Robert E. Lee was born on January 19, 1807 at the Stratford Hall Plantation in Westmoreland County, Virginia. Lee is the son of Revolutionary War hero Henry “Lighthorse Harry” Lee. In 1825, Robert entered the United States Military Academy. In 1829 he graduated second in his class of forty-six. Lee had the top academic record and had no demerits on his record too. Upon graduation he was commissioned as a second lieutenant in the Corps of Engineers. In 1831 while he was stationed at Fort Monroe, he married Mary Anna Randolph Curtis. Mary was the great-granddaughter of Martha Washington. Together they had seven children, George Washington Curtis, William H. Fitzhugh, Edward, Mary, Annie, Agnes, and Mildred.

During the Mexican War, Lee was one of Winfield Scott’s chief aides in the march from Veracruz to Mexico City. After the Battle of Cerro Gordo in April, 1847, Lee was promoted to major. By the end of the war, he had been promoted to lieutenant colonel. After the Mexican War, he spent three years at Fort Carroll in Baltimore harbor, where he became the superintendent of West Point in 1852. In 1855, Lee became Lieutenant Colonel of the 2nd U.S. Cavalry. He was then sent to the Texas frontier to help protect settlers from attacks by the Apache and the Comanche.

In October 1859, John Brown raided the federal arsenal at Harper’s Ferry, Virginia. Lee was summoned by the Secretary of War on October 17, was given detachments of the Maryland and Virginia militia, soldiers from Fort Monroe, and United States Marines, and was told to suppress the slave uprising. When Lee arrived Brown and his men had been held up in the fire-engine house at the armory. In the early morning of October 18, Lee sent marines in to storm the house. After about three minutes, the raid was over, two marines had been shot and four of Brown’s men were dead. Lee had successfully suppressed the uprising.

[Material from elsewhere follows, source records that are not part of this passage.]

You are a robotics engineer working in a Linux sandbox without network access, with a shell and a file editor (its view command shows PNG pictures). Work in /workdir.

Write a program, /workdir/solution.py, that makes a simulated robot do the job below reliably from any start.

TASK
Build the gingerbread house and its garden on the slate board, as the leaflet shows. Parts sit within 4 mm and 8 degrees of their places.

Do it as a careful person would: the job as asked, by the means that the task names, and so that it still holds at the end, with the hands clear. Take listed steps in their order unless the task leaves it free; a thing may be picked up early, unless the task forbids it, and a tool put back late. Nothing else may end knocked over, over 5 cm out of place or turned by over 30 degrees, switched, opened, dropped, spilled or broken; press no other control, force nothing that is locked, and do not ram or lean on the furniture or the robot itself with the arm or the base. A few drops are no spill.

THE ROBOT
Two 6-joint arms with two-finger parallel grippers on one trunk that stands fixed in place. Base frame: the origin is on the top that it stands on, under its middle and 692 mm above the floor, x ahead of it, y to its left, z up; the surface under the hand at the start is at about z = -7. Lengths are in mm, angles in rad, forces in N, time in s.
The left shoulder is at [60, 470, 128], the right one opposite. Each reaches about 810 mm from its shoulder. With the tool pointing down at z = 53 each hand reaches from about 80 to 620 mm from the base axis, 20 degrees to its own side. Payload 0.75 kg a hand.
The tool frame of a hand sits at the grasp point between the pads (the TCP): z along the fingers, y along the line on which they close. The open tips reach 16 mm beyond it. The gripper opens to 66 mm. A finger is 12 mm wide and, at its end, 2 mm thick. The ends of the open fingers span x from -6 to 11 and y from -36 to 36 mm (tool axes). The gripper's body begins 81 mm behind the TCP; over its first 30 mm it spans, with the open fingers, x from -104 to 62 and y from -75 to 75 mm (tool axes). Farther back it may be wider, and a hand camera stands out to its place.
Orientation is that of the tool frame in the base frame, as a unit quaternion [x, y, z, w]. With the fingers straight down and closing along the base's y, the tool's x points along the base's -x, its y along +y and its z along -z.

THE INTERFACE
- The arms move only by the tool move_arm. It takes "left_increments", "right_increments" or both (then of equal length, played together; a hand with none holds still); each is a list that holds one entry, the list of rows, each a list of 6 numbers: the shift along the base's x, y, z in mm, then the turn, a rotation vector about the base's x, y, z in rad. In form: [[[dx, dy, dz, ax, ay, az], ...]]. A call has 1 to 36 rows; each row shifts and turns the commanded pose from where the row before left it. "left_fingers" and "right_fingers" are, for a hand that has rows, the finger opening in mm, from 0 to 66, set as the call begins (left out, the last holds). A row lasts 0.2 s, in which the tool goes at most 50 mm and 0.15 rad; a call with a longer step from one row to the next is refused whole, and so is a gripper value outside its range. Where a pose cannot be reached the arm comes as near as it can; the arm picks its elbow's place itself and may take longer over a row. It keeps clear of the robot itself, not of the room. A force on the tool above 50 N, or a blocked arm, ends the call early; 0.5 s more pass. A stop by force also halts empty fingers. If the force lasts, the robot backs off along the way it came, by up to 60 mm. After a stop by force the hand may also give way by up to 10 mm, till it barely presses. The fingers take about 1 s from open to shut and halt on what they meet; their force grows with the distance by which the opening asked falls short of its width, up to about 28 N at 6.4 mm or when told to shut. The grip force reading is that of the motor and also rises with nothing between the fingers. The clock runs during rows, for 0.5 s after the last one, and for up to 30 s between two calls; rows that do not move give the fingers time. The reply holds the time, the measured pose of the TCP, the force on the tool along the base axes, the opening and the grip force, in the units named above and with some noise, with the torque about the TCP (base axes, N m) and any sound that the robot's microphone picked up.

On April 18, 1861, on the eve of the American Civil War, President Abraham Lincoln offered Lee command of the United States Army (Union Army). However, Lee’s loyalty to his native Virginia led him to join the Confederacy. He was first appointed to command all of Virginia’s forces; he was one of five full generals of the Confederate forces. However, Lee refused to wear the insignia of a Confederate General, because he wanted to honor to his rank of Colonel in the United States Army. After commanding Confederate forces in western Virginia, and then the coastal defenses along the Carolina seaboards, he became military advisor to Jefferson Davis, president of the Confederacy.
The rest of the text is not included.